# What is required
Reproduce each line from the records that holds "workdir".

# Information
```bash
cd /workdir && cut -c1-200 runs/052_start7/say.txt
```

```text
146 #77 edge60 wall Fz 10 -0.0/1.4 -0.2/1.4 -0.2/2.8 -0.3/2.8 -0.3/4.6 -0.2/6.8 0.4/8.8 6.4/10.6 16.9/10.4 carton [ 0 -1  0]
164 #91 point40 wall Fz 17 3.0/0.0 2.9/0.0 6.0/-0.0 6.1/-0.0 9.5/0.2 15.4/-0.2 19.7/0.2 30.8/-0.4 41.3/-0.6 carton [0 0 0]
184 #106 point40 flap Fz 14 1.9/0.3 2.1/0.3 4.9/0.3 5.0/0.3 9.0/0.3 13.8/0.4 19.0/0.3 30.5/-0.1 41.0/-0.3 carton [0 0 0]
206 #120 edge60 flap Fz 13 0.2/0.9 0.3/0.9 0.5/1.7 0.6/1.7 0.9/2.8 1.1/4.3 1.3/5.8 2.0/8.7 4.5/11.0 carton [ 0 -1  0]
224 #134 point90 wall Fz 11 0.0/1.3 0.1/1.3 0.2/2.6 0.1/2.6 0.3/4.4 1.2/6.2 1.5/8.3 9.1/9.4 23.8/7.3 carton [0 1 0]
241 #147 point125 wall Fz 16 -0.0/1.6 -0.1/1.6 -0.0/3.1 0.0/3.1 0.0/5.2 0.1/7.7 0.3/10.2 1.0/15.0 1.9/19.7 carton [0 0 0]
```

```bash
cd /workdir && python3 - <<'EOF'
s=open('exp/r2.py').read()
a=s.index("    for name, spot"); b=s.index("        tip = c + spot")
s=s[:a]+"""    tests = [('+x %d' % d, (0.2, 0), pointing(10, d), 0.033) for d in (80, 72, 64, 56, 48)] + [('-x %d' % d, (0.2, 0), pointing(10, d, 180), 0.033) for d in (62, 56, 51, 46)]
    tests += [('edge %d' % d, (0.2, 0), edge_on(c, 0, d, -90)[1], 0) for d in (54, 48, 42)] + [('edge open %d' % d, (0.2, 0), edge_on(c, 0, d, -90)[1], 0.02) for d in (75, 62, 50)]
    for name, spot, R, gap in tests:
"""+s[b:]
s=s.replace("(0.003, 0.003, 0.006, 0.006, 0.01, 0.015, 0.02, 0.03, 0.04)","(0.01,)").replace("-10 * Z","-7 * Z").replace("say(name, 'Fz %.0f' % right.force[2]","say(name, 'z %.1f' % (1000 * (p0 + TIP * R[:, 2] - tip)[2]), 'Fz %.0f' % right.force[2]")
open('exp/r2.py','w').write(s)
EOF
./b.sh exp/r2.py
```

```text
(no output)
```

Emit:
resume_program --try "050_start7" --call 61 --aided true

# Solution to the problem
cd /workdir && cut -c1-200 runs/052_start7/say.txt
cd /workdir && python3 - <<'EOF'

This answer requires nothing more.